In a longitudinal study, Meyburg et al. reported that gestational age influenced whole-blood ACs in preterm newborns. In their cohort, during the first weeks of life, the severity of prematurity played a key role in determining the carnitine longitudinal pattern.10 However, the influence of gestational age was not confirmed by our data. These results are probably related to the different characteristics of the two cohorts, since Meyburg et al. also evaluated infants at <28 weeks of gestational age.

We believe that, in our infants, the higher levels of C0 at 30 days of life in Group 2 compared to Group 1 are probably still linked, at least in part, to a weight factor. In fact, the better weight increase in subjects of Group 2 probably led to a greater amount of carnitine tissue deposits. Parenteral feeding is another factor that seems to have a significant influence on the carnitine pattern in the first month of life. In fact, almost all infants in Groups 1 and 2 required intensive neonatal care and were unable to carry out enteral nutrition. In these infants, particularly those in Group 1, the tissue fat deposits were very small. Parenteral feeding favors adequate caloric intake with solutions that are rich in essential fatty acids and lipid emulsions but that are carnitine-free. Moreover, PN provides sufficient amino acid precursors for carnitine biosynthesis (lysine and methionine); however, in these children carnitine would not be sufficiently produced owing to ineffective enzymatic systems.2

It is possible that Group 1 children failed to restore C0 levels at 30 days of life due to their worse clinical conditions, which led to a prolonged carnitine-free PN and slowed their weight gain. On the other hand, Group 2 children showed more favorable clinical features at birth, increased their body weight more rapidly, and therefore were able to start enteral feeding sooner, which probably increased the carnitine intake.

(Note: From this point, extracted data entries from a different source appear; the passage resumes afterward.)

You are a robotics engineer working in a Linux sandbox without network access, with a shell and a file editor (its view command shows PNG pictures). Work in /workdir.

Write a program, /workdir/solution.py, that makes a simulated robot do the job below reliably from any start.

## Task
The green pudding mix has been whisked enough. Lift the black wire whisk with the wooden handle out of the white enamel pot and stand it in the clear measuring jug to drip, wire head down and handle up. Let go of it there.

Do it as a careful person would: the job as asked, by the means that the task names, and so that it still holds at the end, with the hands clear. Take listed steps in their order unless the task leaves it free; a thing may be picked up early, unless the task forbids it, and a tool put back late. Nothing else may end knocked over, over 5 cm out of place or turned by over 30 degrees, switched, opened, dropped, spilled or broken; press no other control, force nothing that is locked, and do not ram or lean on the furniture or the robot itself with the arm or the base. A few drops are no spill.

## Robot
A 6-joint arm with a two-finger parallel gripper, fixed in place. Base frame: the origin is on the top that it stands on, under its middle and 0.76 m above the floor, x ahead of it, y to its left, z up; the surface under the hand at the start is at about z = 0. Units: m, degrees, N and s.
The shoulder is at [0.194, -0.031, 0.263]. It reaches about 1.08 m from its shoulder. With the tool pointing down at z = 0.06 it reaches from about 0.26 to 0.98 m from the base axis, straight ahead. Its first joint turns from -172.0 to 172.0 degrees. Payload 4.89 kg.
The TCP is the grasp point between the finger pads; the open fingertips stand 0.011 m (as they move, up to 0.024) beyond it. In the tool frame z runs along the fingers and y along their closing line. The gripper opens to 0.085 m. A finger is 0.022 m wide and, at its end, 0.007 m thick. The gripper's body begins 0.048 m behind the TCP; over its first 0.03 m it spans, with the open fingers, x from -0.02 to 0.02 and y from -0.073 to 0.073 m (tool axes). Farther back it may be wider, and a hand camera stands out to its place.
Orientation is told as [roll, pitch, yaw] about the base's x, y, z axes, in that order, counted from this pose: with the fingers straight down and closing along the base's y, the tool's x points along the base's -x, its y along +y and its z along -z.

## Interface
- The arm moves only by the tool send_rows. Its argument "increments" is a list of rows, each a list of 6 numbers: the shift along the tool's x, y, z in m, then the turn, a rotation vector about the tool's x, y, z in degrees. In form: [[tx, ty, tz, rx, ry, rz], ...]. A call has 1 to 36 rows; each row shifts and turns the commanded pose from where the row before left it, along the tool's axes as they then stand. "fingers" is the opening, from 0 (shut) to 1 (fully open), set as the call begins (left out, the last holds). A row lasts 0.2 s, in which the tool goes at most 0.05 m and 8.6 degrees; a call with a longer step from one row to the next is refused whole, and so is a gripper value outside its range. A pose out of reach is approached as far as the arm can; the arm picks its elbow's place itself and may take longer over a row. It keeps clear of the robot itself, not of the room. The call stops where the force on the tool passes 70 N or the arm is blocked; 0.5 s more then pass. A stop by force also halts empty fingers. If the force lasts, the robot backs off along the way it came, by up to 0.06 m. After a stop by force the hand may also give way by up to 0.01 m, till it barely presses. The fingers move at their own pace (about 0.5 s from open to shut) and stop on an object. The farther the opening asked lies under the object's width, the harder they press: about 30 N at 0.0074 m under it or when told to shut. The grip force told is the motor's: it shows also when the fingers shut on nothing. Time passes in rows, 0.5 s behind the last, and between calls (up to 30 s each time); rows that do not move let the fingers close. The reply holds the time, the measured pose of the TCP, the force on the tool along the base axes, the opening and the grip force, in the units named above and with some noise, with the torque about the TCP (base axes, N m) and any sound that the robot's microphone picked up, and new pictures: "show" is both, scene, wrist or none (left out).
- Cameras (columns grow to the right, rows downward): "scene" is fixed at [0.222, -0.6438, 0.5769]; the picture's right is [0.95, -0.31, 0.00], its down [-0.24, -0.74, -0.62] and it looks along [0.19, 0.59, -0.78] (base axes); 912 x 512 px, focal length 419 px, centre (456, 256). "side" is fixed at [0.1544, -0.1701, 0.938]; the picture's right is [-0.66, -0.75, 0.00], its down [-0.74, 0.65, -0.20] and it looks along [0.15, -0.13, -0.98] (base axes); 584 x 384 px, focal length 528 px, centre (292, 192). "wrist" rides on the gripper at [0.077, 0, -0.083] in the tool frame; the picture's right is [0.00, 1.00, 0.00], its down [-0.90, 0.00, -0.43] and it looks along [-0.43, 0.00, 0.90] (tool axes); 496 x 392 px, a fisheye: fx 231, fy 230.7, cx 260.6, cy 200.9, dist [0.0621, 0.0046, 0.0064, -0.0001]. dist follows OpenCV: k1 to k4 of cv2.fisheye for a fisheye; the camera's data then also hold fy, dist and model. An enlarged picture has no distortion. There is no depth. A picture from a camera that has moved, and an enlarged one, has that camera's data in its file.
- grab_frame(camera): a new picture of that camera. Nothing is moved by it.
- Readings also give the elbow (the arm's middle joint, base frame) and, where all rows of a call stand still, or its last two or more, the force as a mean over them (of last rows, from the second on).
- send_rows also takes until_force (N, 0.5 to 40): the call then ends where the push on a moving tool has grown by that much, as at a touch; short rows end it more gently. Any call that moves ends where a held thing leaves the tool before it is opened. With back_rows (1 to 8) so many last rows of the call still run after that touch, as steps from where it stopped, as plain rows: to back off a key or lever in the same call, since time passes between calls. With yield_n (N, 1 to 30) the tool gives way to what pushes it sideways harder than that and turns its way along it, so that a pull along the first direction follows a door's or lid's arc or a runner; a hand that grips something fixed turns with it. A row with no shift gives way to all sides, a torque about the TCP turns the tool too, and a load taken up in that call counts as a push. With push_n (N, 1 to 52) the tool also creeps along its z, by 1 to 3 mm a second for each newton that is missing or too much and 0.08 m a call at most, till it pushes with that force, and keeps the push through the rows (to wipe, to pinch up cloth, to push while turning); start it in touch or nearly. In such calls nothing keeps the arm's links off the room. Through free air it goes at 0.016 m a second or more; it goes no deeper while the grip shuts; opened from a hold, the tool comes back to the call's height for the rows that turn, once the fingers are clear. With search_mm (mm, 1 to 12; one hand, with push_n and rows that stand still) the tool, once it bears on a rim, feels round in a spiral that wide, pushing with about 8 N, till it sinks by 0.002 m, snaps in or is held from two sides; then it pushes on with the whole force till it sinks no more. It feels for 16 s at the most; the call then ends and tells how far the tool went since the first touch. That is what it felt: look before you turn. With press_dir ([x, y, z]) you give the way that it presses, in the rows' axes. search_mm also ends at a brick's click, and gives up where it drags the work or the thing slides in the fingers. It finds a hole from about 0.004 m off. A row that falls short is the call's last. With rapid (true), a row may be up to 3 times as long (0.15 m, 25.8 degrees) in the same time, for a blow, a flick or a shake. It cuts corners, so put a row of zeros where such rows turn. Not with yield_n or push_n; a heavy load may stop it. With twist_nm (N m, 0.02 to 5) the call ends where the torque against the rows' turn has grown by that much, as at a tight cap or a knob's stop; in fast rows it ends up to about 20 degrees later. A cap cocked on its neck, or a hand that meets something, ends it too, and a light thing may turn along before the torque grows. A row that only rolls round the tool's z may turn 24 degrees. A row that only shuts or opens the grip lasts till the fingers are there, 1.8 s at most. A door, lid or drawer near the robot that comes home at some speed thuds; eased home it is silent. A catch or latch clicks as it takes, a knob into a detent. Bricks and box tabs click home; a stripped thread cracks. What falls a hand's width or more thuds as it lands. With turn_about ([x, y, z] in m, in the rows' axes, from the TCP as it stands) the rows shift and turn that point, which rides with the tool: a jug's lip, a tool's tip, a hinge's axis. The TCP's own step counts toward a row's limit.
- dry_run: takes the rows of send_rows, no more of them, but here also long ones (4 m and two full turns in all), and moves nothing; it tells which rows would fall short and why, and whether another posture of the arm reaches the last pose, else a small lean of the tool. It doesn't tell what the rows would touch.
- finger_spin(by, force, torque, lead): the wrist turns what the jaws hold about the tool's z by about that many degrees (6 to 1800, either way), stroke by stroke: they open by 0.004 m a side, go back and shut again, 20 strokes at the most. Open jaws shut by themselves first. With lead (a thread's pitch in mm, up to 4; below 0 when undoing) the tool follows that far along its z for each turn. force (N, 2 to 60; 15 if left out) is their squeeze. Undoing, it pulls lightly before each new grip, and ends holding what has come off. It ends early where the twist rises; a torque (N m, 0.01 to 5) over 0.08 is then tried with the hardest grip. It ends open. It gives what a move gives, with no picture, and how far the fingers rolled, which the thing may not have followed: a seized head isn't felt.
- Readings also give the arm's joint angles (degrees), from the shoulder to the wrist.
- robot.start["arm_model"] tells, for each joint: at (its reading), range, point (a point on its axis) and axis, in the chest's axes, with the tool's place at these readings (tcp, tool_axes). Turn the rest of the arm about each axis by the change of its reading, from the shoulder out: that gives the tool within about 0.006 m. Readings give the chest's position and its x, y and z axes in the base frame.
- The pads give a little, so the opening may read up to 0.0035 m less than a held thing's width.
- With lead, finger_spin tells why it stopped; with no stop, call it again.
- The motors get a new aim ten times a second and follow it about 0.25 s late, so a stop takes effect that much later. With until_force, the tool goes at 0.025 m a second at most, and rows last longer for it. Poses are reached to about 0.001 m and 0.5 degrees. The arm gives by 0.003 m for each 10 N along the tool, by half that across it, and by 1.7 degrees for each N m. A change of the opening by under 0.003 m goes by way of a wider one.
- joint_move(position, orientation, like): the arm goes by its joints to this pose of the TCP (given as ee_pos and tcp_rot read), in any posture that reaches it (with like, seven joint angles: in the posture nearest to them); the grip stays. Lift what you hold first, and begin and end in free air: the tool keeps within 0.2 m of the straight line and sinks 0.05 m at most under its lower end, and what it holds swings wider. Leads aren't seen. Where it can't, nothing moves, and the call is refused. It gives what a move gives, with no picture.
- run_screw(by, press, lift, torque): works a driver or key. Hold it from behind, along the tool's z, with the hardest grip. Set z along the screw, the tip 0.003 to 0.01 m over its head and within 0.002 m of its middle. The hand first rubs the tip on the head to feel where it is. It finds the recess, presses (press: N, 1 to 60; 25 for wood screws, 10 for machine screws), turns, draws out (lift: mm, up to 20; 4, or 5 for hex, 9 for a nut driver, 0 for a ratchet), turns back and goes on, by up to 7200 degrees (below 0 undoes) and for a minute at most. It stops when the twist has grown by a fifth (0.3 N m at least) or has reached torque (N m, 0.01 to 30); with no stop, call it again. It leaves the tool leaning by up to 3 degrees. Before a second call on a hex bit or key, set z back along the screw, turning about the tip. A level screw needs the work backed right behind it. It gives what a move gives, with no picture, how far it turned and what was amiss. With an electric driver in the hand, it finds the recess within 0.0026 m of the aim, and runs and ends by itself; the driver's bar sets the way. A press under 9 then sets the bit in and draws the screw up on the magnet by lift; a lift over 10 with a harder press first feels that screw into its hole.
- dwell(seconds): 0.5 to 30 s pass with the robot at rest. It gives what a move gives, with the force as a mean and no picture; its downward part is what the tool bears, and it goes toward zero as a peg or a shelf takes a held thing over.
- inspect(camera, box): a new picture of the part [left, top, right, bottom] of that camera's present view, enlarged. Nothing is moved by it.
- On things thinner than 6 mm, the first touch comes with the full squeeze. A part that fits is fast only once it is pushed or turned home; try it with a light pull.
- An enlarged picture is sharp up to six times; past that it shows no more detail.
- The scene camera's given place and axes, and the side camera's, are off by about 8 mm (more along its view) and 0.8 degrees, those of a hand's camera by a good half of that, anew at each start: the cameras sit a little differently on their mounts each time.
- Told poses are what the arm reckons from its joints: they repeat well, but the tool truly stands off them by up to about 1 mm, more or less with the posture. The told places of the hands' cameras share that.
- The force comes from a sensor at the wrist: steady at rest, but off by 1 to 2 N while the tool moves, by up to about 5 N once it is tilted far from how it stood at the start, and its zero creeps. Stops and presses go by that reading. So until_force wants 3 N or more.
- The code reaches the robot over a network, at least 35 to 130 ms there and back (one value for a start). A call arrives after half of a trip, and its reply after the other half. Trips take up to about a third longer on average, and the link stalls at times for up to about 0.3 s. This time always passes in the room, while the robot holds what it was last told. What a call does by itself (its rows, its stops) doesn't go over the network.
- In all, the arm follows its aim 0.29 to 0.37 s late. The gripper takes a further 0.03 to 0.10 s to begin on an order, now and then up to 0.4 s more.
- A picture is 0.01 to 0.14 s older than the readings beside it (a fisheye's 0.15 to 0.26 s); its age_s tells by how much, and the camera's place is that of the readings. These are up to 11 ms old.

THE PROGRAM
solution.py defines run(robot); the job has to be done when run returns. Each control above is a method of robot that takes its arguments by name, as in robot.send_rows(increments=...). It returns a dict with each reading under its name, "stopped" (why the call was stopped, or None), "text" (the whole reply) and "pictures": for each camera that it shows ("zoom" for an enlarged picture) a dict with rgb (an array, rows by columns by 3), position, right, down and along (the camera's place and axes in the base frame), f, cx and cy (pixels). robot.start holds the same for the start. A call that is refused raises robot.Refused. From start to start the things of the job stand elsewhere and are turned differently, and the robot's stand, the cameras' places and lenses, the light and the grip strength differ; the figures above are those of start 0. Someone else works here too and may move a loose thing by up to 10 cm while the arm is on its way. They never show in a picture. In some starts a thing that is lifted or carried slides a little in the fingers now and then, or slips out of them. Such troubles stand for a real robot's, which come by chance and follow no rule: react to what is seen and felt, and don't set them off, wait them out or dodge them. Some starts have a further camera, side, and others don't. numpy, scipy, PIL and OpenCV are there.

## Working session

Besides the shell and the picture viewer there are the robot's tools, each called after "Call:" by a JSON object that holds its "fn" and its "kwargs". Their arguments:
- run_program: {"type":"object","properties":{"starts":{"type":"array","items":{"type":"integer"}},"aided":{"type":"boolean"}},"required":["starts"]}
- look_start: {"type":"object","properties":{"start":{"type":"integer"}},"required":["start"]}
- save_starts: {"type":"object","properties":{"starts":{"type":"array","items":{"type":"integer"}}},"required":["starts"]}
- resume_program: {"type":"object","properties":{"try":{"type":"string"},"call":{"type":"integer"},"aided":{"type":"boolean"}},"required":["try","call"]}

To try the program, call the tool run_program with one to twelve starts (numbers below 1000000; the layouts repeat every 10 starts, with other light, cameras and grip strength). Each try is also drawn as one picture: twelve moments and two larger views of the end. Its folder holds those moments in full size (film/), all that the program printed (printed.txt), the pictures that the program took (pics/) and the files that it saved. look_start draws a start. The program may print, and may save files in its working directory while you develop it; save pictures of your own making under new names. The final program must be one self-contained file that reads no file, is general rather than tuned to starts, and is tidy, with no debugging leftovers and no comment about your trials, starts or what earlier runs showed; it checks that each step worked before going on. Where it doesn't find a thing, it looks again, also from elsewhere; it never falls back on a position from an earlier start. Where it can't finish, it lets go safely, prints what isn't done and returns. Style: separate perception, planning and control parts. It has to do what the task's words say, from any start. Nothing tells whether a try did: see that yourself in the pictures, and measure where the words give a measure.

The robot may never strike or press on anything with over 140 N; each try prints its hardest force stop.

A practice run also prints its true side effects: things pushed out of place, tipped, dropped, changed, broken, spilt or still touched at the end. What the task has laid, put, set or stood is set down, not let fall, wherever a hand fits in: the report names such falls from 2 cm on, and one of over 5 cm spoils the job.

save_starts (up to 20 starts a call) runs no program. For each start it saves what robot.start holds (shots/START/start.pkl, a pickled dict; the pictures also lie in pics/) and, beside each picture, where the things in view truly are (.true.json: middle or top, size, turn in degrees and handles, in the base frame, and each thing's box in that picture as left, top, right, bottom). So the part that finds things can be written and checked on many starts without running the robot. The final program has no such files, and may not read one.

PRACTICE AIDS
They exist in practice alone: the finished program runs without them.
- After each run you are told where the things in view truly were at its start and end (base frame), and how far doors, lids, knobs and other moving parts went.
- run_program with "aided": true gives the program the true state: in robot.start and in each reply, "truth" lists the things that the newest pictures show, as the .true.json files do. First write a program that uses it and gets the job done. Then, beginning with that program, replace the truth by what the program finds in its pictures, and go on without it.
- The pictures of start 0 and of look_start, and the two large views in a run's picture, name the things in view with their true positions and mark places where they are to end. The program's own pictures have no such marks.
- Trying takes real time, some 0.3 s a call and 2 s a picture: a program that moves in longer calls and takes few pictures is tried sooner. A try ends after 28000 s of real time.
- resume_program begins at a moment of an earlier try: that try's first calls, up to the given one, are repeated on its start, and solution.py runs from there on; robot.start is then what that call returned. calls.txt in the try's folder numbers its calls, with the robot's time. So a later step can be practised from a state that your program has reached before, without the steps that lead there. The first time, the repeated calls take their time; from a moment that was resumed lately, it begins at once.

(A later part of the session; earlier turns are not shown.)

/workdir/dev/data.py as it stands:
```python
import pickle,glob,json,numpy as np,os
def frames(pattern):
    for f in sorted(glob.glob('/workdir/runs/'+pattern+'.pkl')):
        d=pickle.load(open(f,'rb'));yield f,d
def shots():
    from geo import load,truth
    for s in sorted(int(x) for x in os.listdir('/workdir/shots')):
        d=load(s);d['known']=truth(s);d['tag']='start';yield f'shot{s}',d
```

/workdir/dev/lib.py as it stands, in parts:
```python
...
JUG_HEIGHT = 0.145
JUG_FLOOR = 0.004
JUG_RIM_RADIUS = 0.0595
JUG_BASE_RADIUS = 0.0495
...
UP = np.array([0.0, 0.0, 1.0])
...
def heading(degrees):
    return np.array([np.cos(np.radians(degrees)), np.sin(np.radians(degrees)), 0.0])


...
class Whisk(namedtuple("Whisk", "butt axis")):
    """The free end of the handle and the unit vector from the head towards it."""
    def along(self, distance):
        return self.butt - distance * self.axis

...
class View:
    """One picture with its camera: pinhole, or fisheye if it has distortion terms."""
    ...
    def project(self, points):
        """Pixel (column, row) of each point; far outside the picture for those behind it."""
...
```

Note that most formula milk is enriched with carnitine, while human milk fortifiers are not.17

Our results are thus in agreement with the recent data by Bene et al. who reported higher C0 levels in formula-fed than breastfed preterm infants.18

In conclusion, infants with BW < 1800 g represent a heterogeneous population in terms of neonatal features and perinatal and postnatal care. There are few and conflicting data in the literature, in particular in relation to longitudinal studies, on the C0 and AC pattern at the beginning of life and the possible influence of different perinatal factors on their profile. Some studies have highlighted the positive effects on growth and metabolic parameters in very low BW infants who underwent carnitine-supplemented PN. These studies, however, were only carried out on few cases and with a short follow-up.2,4 In the study by Clark et al., l-carnitine supplementation is associated with higher carnitine levels but is not associated with improved short-term hospital outcomes in preterm infants.19 As well as establishing a basis for determining normative data in the population of infants with BW < 1800 g, our data could be very useful to select subjects for whom a supplementation with carnitine should be recommended. Our results do not enable us to identify a critical weight and thus to select a particular at-risk group in the infant population in order to recommend carnitine supplementation. A body weight of 1000 g is considered by neonatologists to be a very significant prognostic factor for an infant’s outcome, and our results highlight the significantly higher percentage in Group 1 compared to Group 2 of newborns who were not able to reach a weight of 1000 g at 30 days. Prospective long-term follow-up studies are also needed to evaluate the potential benefits on psycho-intellectual development in these subjects compared to non-supplemented subjects.